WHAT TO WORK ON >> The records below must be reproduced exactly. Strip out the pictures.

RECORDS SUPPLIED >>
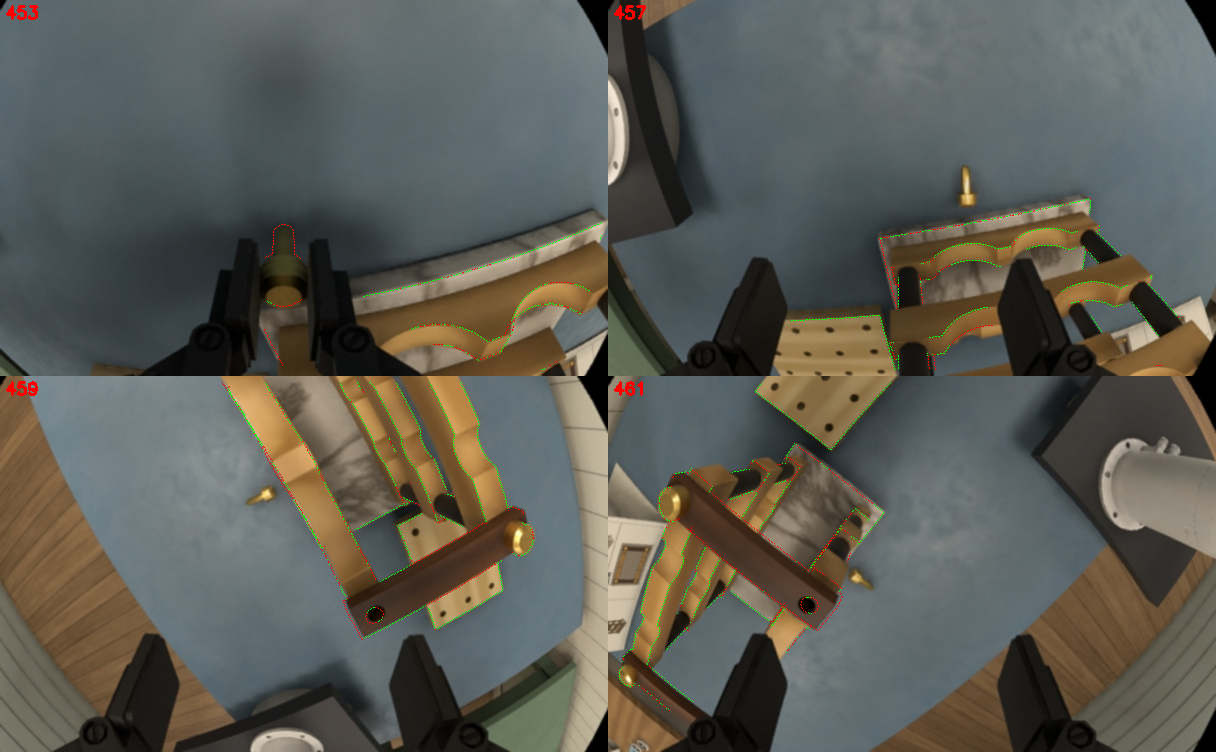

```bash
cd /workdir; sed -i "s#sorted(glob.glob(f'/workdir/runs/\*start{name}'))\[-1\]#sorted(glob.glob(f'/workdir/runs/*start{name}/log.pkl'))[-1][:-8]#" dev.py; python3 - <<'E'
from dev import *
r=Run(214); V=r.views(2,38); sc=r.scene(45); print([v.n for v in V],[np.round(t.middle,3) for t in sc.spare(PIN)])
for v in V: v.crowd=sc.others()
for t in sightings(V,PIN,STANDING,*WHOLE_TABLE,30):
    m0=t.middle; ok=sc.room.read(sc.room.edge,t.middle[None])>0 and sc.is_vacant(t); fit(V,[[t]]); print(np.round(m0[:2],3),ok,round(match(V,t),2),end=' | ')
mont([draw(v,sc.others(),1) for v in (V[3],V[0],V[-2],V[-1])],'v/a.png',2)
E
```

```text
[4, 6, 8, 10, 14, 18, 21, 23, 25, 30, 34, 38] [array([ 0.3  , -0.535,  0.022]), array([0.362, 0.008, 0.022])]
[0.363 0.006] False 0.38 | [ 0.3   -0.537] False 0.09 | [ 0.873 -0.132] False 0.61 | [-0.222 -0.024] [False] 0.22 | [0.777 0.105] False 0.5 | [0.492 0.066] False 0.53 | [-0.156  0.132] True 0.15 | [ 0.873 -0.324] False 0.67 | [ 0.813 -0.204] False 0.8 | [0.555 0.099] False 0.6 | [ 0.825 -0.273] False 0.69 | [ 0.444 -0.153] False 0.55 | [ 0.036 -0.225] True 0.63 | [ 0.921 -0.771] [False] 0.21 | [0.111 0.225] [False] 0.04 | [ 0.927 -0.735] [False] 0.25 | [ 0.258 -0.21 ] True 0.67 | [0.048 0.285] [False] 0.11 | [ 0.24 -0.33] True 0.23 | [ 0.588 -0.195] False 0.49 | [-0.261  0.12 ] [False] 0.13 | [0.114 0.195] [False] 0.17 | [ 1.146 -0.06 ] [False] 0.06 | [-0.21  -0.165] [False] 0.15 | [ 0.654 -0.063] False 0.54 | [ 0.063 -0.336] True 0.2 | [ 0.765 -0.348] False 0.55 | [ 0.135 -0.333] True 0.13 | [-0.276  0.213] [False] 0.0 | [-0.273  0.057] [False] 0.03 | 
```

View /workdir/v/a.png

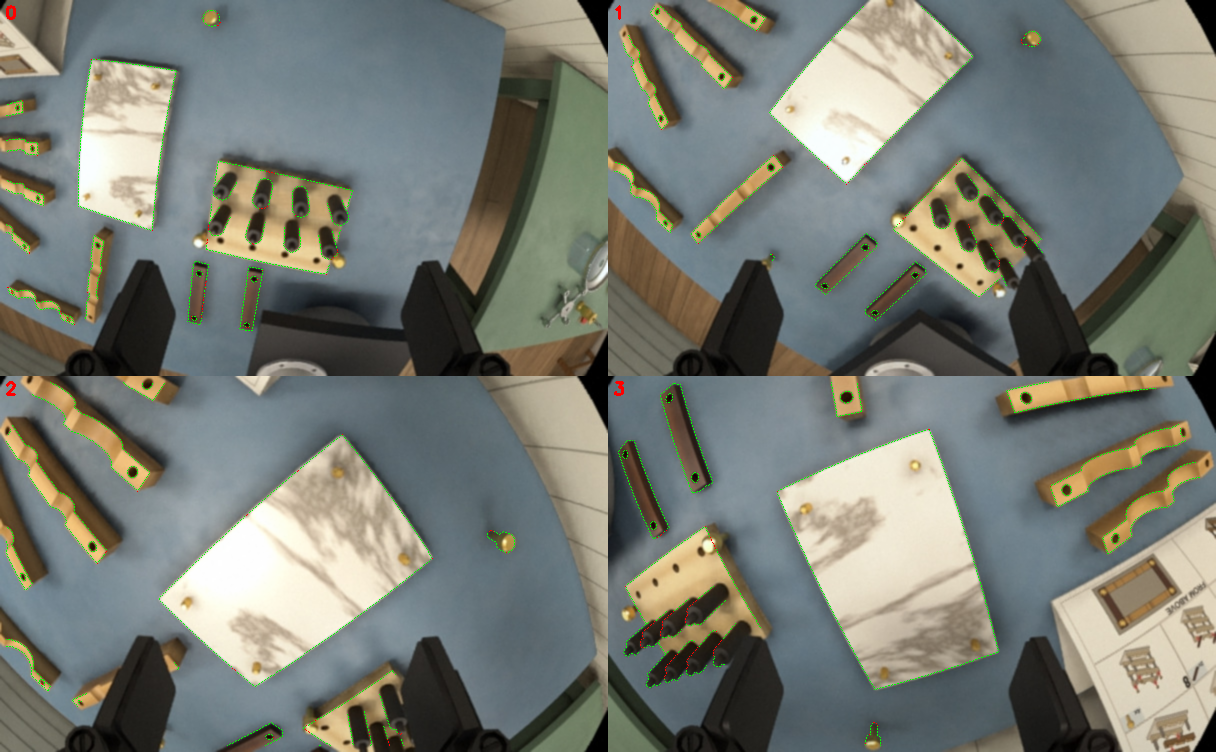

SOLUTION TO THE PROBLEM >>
```bash
cd /workdir; sed -i "s#sorted(glob.glob(f'/workdir/runs/\*start{name}'))\[-1\]#sorted(glob.glob(f'/workdir/runs/*start{name}/log.pkl'))[-1][:-8]#" dev.py; python3 - <<'E'
from dev import *
r=Run(214); V=r.views(2,38); sc=r.scene(45); print([v.n for v in V],[np.round(t.middle,3) for t in sc.spare(PIN)])
for v in V: v.crowd=sc.others()
for t in sightings(V,PIN,STANDING,*WHOLE_TABLE,30):
    m0=t.middle; ok=sc.room.read(sc.room.edge,t.middle[None])>0 and sc.is_vacant(t); fit(V,[[t]]); print(np.round(m0[:2],3),ok,round(match(V,t),2),end=' | ')
mont([draw(v,sc.others(),1) for v in (V[3],V[0],V[-2],V[-1])],'v/a.png',2)
E
```

```text
[4, 6, 8, 10, 14, 18, 21, 23, 25, 30, 34, 38] [array([ 0.3  , -0.535,  0.022]), array([0.362, 0.008, 0.022])]
[0.363 0.006] False 0.38 | [ 0.3   -0.537] False 0.09 | [ 0.873 -0.132] False 0.61 | [-0.222 -0.024] [False] 0.22 | [0.777 0.105] False 0.5 | [0.492 0.066] False 0.53 | [-0.156  0.132] True 0.15 | [ 0.873 -0.324] False 0.67 | [ 0.813 -0.204] False 0.8 | [0.555 0.099] False 0.6 | [ 0.825 -0.273] False 0.69 | [ 0.444 -0.153] False 0.55 | [ 0.036 -0.225] True 0.63 | [ 0.921 -0.771] [False] 0.21 | [0.111 0.225] [False] 0.04 | [ 0.927 -0.735] [False] 0.25 | [ 0.258 -0.21 ] True 0.67 | [0.048 0.285] [False] 0.11 | [ 0.24 -0.33] True 0.23 | [ 0.588 -0.195] False 0.49 | [-0.261  0.12 ] [False] 0.13 | [0.114 0.195] [False] 0.17 | [ 1.146 -0.06 ] [False] 0.06 | [-0.21  -0.165] [False] 0.15 | [ 0.654 -0.063] False 0.54 | [ 0.063 -0.336] True 0.2 | [ 0.765 -0.348] False 0.55 | [ 0.135 -0.333] True 0.13 | [-0.276  0.213] [False] 0.0 | [-0.273  0.057] [False] 0.03 | 
```

View /workdir/v/a.png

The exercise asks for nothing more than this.